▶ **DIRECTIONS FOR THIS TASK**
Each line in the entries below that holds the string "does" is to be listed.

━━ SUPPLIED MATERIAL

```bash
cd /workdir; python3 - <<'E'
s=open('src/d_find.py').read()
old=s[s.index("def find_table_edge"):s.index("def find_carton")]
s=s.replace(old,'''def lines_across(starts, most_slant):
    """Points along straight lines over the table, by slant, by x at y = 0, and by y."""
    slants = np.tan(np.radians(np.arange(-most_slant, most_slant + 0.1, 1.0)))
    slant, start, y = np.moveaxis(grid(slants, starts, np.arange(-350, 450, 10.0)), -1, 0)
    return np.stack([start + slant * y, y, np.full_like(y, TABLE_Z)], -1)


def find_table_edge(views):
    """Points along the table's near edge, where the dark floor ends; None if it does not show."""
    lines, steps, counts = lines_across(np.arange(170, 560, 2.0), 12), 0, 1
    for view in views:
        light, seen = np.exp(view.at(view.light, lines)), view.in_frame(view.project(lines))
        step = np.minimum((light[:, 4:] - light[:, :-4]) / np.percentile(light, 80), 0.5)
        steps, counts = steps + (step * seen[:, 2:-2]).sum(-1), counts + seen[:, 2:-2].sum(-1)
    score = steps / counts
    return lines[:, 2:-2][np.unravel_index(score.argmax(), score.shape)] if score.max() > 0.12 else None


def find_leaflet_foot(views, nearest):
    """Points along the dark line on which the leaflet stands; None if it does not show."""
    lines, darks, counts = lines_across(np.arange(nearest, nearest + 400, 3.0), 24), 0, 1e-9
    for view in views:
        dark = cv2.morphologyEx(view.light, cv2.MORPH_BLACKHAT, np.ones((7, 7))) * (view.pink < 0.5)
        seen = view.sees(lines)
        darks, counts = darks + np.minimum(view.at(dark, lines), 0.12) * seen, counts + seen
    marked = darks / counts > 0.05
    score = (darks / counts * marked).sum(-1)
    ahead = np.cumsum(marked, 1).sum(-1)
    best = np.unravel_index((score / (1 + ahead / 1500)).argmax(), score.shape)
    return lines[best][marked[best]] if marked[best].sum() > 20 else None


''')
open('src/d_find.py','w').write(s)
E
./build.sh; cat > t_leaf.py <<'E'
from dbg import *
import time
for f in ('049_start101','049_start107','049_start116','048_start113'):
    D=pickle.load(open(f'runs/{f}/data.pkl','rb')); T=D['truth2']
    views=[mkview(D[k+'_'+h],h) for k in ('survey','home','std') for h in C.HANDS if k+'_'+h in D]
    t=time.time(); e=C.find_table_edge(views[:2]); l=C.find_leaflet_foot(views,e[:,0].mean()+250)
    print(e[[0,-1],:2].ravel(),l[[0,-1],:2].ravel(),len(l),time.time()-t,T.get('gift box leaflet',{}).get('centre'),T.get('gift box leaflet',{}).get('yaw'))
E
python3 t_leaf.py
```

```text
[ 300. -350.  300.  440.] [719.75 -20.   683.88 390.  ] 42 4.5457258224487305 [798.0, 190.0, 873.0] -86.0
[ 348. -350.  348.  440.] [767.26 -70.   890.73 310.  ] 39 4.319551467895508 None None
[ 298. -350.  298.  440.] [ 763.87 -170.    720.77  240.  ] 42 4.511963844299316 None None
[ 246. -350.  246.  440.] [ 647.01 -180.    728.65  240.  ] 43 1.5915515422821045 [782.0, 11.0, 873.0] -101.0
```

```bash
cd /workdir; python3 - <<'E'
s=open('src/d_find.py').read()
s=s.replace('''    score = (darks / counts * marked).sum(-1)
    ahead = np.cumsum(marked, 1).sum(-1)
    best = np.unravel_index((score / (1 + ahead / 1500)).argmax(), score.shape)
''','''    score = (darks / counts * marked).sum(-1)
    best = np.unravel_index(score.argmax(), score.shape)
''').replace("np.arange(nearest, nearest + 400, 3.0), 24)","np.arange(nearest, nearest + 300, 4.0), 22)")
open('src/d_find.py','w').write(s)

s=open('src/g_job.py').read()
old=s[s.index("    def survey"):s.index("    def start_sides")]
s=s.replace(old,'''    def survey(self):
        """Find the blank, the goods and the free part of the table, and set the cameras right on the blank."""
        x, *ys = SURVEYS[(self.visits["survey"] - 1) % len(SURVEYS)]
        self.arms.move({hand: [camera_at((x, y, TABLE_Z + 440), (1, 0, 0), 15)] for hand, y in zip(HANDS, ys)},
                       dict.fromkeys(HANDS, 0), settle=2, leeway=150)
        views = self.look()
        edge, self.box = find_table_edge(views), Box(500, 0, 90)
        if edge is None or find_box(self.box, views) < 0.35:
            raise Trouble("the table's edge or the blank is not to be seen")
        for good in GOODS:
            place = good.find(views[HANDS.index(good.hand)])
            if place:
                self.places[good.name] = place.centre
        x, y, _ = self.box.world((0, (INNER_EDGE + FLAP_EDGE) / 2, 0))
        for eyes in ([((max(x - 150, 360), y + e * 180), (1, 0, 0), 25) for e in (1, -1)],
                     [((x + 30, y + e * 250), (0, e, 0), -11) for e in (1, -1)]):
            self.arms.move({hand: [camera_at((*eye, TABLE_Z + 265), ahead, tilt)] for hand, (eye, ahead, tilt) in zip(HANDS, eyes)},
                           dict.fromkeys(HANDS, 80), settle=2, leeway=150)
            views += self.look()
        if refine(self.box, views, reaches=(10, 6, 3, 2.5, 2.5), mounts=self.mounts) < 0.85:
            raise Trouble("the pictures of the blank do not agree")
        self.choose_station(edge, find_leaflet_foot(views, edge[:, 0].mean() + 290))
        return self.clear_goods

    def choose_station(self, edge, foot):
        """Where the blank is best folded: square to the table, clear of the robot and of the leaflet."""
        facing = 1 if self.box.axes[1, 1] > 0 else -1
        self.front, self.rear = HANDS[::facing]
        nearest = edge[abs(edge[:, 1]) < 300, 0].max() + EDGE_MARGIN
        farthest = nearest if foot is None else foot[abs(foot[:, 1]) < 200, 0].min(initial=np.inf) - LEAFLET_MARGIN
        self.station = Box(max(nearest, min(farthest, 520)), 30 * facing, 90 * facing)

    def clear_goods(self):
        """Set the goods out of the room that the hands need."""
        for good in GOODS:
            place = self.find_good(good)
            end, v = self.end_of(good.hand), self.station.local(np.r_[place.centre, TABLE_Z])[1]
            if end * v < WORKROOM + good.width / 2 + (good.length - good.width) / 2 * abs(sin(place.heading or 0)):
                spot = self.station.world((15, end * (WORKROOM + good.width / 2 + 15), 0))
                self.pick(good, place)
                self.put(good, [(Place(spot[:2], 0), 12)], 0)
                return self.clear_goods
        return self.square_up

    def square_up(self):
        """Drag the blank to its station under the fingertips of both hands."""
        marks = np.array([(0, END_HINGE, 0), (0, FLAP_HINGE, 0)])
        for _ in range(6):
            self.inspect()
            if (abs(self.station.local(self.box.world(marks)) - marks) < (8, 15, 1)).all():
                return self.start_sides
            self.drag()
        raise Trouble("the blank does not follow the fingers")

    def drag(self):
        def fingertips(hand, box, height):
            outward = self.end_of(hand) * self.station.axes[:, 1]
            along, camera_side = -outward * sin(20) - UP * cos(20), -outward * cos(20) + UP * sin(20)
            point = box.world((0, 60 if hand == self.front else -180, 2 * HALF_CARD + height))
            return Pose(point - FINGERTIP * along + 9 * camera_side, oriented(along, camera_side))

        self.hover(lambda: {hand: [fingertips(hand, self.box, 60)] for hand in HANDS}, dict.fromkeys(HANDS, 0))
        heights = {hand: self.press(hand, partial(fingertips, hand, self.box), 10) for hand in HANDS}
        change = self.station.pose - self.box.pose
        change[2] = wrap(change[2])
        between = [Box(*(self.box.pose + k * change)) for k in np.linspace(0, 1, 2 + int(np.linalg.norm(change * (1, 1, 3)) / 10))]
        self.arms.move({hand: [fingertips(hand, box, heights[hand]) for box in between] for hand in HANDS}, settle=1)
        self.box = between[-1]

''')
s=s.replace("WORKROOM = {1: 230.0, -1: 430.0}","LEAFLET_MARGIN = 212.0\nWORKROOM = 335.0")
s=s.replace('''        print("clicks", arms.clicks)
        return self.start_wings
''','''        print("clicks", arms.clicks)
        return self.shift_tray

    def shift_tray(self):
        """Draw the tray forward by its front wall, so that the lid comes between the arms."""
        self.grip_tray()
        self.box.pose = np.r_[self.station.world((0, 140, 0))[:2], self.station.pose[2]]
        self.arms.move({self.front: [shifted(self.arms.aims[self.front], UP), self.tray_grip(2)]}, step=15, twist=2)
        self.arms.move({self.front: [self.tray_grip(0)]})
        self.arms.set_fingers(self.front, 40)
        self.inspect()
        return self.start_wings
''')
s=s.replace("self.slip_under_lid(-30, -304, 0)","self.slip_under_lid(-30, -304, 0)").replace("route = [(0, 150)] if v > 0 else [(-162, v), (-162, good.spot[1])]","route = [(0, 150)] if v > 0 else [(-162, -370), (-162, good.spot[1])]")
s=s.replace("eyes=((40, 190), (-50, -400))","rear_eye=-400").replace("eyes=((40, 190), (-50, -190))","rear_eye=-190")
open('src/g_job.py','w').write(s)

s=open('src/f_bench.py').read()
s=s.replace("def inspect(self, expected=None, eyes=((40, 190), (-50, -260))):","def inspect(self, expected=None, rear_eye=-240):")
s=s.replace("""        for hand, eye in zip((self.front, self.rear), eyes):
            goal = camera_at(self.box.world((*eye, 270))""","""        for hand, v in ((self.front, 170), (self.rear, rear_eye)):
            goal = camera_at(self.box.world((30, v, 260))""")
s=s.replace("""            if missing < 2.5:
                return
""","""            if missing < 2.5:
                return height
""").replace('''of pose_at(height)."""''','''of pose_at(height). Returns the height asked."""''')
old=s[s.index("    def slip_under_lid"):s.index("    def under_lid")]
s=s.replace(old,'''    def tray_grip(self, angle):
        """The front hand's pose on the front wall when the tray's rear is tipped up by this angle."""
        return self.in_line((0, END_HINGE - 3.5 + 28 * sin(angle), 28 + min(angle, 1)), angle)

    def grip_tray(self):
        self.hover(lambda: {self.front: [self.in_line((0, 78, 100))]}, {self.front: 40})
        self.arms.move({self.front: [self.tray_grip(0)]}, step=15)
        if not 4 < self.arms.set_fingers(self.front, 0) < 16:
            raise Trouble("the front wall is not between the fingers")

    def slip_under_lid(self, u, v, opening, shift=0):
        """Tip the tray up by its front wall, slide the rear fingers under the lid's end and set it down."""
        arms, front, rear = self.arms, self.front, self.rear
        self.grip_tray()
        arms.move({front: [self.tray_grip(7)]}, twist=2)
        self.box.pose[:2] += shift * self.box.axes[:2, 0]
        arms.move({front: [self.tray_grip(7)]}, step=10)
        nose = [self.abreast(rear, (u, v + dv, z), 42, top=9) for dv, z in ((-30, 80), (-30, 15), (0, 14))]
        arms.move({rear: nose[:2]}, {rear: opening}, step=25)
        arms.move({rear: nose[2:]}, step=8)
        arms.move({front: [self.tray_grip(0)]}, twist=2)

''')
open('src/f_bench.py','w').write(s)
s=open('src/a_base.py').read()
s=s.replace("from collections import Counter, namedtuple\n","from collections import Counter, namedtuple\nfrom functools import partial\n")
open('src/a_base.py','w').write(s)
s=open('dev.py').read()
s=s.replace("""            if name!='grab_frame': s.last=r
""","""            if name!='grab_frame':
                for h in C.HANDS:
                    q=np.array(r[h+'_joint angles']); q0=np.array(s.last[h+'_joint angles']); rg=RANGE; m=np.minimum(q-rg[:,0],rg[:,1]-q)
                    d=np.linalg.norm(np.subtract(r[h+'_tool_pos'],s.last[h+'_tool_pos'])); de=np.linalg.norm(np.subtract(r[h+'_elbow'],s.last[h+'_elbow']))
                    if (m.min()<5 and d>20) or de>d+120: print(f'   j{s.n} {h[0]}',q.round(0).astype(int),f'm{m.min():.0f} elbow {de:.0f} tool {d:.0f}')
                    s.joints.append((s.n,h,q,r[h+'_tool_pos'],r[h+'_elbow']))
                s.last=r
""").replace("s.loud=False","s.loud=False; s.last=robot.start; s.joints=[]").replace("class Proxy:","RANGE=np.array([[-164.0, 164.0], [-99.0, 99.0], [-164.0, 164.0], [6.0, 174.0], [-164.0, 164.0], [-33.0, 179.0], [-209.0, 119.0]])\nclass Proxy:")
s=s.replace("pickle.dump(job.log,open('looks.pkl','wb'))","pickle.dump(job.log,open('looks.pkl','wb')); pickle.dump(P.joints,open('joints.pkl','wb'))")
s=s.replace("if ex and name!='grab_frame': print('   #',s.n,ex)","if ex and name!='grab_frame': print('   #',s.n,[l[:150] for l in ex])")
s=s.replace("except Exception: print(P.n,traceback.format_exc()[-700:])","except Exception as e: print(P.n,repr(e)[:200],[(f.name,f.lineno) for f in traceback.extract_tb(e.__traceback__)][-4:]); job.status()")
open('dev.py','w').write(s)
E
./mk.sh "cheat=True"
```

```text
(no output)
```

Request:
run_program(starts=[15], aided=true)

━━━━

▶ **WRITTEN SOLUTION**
    """Points along the table's near edge, where the dark floor ends; None if it does not show."""
    """Points along the dark line on which the leaflet stands; None if it does not show."""
        raise Trouble("the blank does not follow the fingers")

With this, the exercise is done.